Western sanctions and declining exports and investments have choked off the amount of US dollars flowing into Myanmar. As a result, the military has moved to tighten its control over movements of foreign currency, with the Central Bank of Myanmar’s notification for all banks and other holders of foreign currency to convert these deposits into the local kyat currency as of 5 April. Notably, foreign exchange earned must be deposited in accounts at licensed banks and exchanged for kyats within one working day and failure to comply will result in legal action. Analysts say the Central Bank’s move is an attempt to establish control over the remaining foreign exchange inside Myanmar, so as to prevent capital flight and to pay for vital imports.

Sources: The Irrawaddy (1), The Irrawaddy (2), The Diplomat (1), The Diplomat (2), The Diplomat (3), ABC News

Thailand

  • International arrivals increase after Thailand eases restrictions
  • Thailand’s growth forecast for this year affected by Ukraine war
  • Thailand sees emergence of two new strains – “XE” and “XJ”

Since 1 April, those arriving in Thailand, under “Test and Go”, “sandbox” or other quarantine programs will not require a pre-arrival RT-PCR test. This relaxation in measures has seen the number of international arrivals doubling. While RT-PCR tests are still required upon arrival, results are now available in 3-4 hours and this also means many arrivals may not have to stay overnight at a hotel to wait for the results. However, tourists are still required to take a self-administered ART five days after arrival. While tourism numbers appear optimistic, they are still weak compared to pre-Covid days. The World Bank forecasts Thailand’s economy to only return to pre-pandemic levels by early 2023, where growth is expected to be at 4.3%. This week, the World Bank cut its 2022 growth forecast for Thailand to 2.9% from a previous forecast of 3.9%, due to spillover risks emerging from the Russia-Ukraine war.
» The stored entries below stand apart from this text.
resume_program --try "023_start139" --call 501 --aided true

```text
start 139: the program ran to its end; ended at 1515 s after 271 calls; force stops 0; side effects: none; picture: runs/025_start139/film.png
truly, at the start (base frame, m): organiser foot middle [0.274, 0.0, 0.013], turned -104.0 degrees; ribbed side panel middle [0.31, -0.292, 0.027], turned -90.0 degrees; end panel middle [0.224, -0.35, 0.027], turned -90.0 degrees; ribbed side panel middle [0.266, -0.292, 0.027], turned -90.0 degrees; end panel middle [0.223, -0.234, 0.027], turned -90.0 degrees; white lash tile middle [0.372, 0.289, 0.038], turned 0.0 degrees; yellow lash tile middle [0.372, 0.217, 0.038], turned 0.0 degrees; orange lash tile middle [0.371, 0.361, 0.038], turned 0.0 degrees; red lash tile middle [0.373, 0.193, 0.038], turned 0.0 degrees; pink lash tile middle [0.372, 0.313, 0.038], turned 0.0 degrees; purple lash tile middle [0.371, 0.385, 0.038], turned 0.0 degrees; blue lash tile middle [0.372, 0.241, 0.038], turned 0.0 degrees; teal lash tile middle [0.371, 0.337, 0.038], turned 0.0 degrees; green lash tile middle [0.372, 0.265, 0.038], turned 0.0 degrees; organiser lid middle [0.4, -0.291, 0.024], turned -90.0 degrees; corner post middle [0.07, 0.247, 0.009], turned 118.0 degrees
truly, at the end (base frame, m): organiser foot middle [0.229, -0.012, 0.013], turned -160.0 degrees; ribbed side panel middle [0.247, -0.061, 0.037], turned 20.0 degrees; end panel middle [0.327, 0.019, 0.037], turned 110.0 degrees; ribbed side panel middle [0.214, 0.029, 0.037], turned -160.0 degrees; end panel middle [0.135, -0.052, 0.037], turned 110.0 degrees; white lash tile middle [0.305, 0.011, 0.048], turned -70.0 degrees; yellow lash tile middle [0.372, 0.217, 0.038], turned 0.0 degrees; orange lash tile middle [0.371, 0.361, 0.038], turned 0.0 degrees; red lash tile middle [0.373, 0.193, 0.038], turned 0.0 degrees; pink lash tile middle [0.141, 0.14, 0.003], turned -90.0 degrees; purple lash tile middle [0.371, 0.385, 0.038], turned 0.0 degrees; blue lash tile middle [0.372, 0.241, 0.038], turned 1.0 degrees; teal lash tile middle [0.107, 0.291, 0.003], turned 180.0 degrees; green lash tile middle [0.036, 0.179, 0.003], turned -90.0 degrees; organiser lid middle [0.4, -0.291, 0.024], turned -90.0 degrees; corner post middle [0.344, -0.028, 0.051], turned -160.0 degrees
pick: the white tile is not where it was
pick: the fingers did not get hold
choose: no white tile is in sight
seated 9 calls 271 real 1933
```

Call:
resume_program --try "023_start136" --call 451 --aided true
So far, 17 different hybrid strains have been discovered, running from XA to XS with “X” denoting a strain that has mutated when a person becomes infected with two Omicron variants. Notably, on 3 April, Thailand reported its first case of Omicron XE, shortly after the World Health Organisation warned that XE could be the most transmissible strain of Covid-19 although its severity is still being investigated. Omicron XE was first detected in the United Kingdom in January this year.

Sources: Thai PBS, Bloomberg, CNA, Bangkok Post, Nation Thailand

Vietnam

  • Vietnam expected to face power shortages
  • Vietnam posts Q1 GDP growth of 5.03%
  • World Bank cuts 2022 growth forecasts to 5.3%

State-run utility Vietnam Electricity (EVN) has warned of a power shortage from April onwards due to limited coal supplies. Several thermal power plants have had to cut down production with the pandemic disrupting the operations of local miners and with the rising global prices of fuel. Vietnam’s Ministry of Trade and Industry is arranging increased deliveries of coal including importing around five million tonnes of coal from Australia.

Vietnam’s GDP grew by 5.03% in the first quarter of 2022 signaling the economy is on track for recovery. Export turnover rose 14% from the previous year with the US as the largest export market. The manufacturing and construction sector grew 6.38% from a year earlier.

Although Vietnam has fully reopened to tourists from March 15, inflation pressures and geopolitical uncertainties including the situation in Ukraine may be headwinds to the country’s growth. Vietnam’s statistics office still expects an expansion of 6-6.5% this year but the World Bank cut 2022 growth forecasts to 5.3% from 5.5% in January. GDP growth came in at 2.6% last year, well below pre-covid norms of 7% growth annually.